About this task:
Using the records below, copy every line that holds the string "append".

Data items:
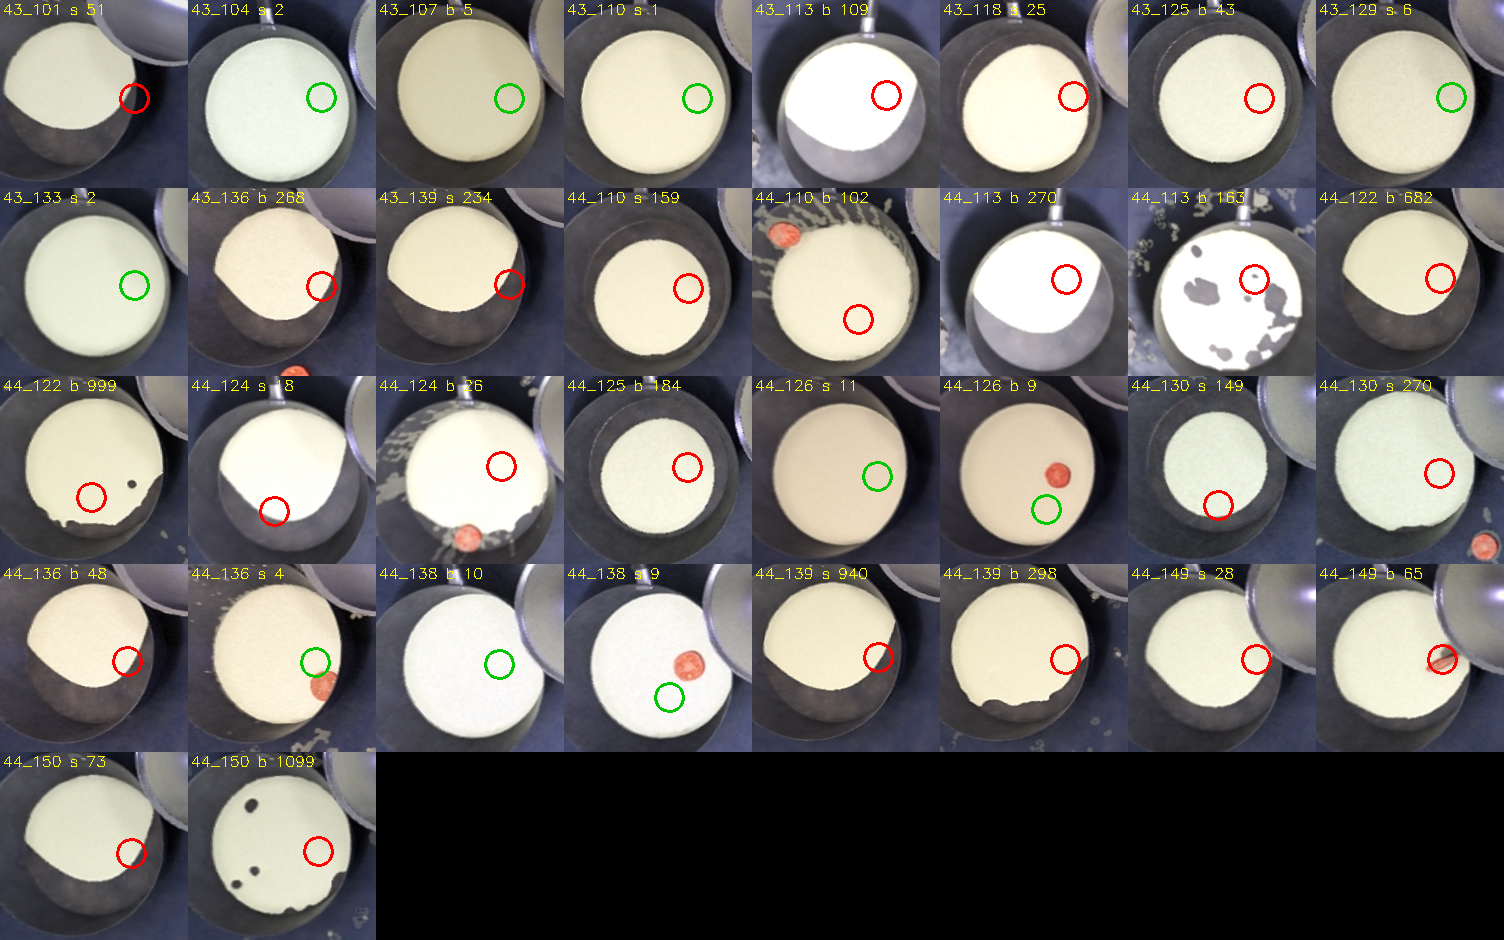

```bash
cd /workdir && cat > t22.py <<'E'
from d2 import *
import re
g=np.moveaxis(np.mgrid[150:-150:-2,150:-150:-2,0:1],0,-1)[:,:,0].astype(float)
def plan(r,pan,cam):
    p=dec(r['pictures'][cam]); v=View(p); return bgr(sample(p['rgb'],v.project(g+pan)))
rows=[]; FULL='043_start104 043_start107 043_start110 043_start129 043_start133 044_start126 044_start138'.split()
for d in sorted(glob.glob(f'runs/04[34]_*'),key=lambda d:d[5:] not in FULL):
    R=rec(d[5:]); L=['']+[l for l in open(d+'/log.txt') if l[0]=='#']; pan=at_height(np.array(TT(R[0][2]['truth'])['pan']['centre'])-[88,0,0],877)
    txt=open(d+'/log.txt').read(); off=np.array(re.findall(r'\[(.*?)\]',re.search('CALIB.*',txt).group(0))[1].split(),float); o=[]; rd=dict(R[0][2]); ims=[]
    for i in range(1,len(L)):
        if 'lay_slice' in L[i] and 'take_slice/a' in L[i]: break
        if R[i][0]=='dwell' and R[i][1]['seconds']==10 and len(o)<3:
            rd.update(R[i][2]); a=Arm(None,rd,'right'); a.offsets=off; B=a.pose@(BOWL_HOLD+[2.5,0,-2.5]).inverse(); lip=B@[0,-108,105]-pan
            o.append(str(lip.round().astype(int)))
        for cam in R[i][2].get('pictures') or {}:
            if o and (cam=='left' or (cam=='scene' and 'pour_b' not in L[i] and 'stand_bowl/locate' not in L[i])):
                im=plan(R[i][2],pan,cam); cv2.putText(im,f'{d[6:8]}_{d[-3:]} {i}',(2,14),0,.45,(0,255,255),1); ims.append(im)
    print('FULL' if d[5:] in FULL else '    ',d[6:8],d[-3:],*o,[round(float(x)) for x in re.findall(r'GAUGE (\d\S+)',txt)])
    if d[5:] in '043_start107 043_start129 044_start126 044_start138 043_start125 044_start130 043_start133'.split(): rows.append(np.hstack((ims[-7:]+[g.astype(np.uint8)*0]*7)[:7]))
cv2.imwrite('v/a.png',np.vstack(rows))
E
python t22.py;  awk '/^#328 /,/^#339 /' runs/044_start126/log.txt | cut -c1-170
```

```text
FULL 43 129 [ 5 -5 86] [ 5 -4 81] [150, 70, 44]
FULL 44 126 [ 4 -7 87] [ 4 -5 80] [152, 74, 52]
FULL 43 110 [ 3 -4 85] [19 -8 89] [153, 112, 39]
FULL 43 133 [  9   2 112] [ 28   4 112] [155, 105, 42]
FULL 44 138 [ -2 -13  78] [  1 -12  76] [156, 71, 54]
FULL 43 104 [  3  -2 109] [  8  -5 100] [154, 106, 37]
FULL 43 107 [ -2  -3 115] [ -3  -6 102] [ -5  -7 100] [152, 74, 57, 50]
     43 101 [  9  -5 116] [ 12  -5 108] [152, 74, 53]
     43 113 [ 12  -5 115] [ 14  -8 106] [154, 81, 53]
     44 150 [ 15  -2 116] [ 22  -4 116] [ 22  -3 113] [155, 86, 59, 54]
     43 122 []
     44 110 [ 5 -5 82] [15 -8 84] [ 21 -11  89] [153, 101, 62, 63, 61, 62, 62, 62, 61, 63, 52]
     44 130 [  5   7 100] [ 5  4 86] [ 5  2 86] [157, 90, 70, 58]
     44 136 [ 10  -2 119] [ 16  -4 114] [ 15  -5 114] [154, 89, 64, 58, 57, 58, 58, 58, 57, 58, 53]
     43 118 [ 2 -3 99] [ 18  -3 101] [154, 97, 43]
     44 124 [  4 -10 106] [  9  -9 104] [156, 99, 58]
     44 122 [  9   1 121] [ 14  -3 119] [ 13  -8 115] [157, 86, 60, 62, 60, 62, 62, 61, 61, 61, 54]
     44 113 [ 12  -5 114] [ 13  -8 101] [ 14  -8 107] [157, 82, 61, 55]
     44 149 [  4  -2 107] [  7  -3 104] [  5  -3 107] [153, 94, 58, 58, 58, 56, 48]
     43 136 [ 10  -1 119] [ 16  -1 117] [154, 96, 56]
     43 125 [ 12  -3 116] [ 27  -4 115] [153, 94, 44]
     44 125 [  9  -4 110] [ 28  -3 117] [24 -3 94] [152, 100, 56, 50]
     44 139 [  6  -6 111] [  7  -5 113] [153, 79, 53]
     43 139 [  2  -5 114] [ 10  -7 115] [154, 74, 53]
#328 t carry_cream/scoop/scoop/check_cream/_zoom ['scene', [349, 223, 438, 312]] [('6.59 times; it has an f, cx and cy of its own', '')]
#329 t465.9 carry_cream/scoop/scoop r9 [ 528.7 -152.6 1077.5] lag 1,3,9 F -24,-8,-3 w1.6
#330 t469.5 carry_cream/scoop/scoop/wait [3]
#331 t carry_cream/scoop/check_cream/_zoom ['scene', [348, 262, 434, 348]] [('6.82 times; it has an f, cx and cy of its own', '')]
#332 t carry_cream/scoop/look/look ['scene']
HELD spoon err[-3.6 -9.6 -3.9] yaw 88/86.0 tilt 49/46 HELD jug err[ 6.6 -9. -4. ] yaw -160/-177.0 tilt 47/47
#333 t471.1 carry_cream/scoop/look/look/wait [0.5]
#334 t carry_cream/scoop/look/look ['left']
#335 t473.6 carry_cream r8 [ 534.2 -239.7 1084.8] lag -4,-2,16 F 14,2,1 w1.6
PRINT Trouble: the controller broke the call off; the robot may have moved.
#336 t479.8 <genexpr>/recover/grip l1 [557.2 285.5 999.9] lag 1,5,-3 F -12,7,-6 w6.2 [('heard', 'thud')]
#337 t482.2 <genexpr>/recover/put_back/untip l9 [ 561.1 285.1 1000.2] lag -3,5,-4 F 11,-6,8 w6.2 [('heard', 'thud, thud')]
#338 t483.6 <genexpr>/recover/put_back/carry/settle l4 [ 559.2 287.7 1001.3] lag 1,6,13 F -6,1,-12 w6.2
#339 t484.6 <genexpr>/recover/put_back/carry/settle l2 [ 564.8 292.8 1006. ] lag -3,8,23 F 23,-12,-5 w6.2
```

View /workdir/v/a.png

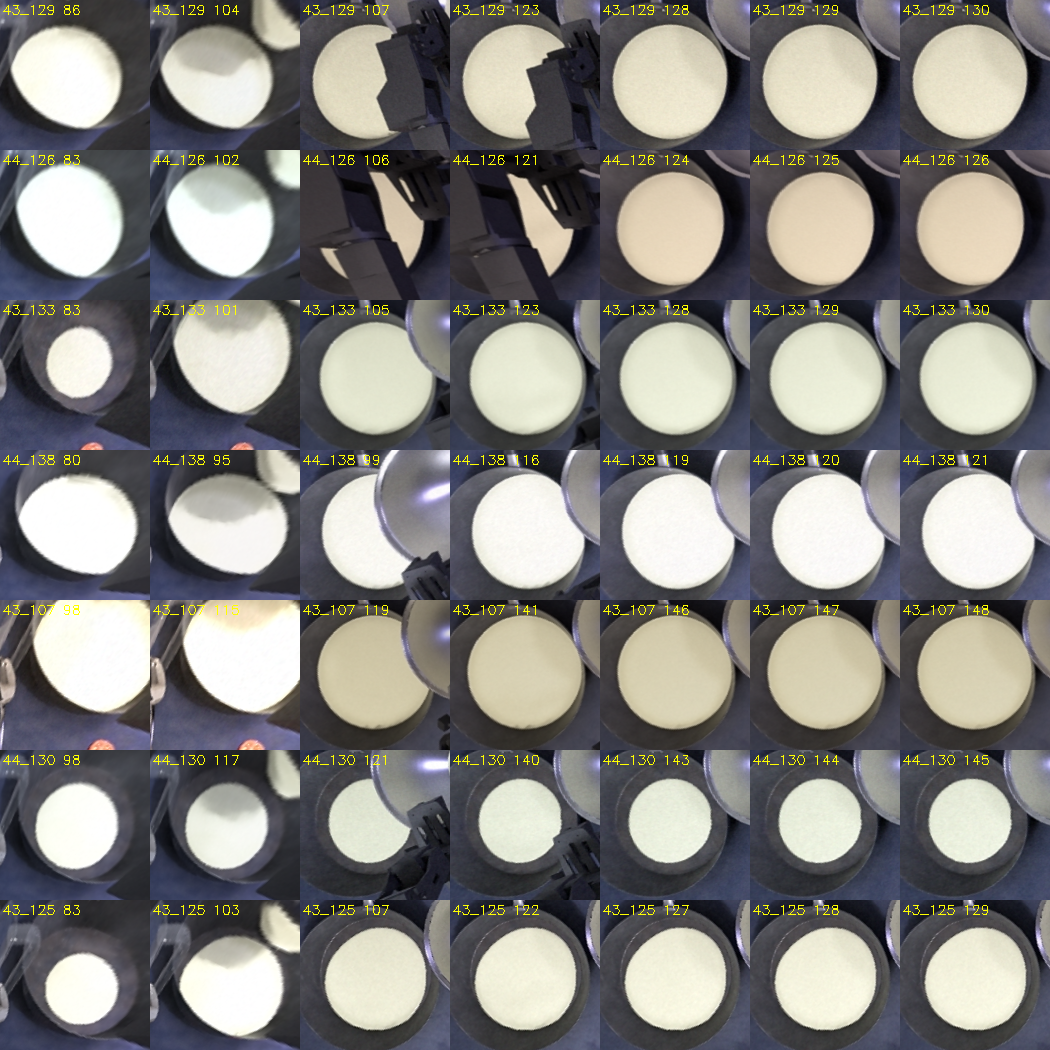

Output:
            o.append(str(lip.round().astype(int)))
                im=plan(R[i][2],pan,cam); cv2.putText(im,f'{d[6:8]}_{d[-3:]} {i}',(2,14),0,.45,(0,255,255),1); ims.append(im)
    if d[5:] in '043_start107 043_start129 044_start126 044_start138 043_start125 044_start130 043_start133'.split(): rows.append(np.hstack((ims[-7:]+[g.astype(np.uint8)*0]*7)[:7]))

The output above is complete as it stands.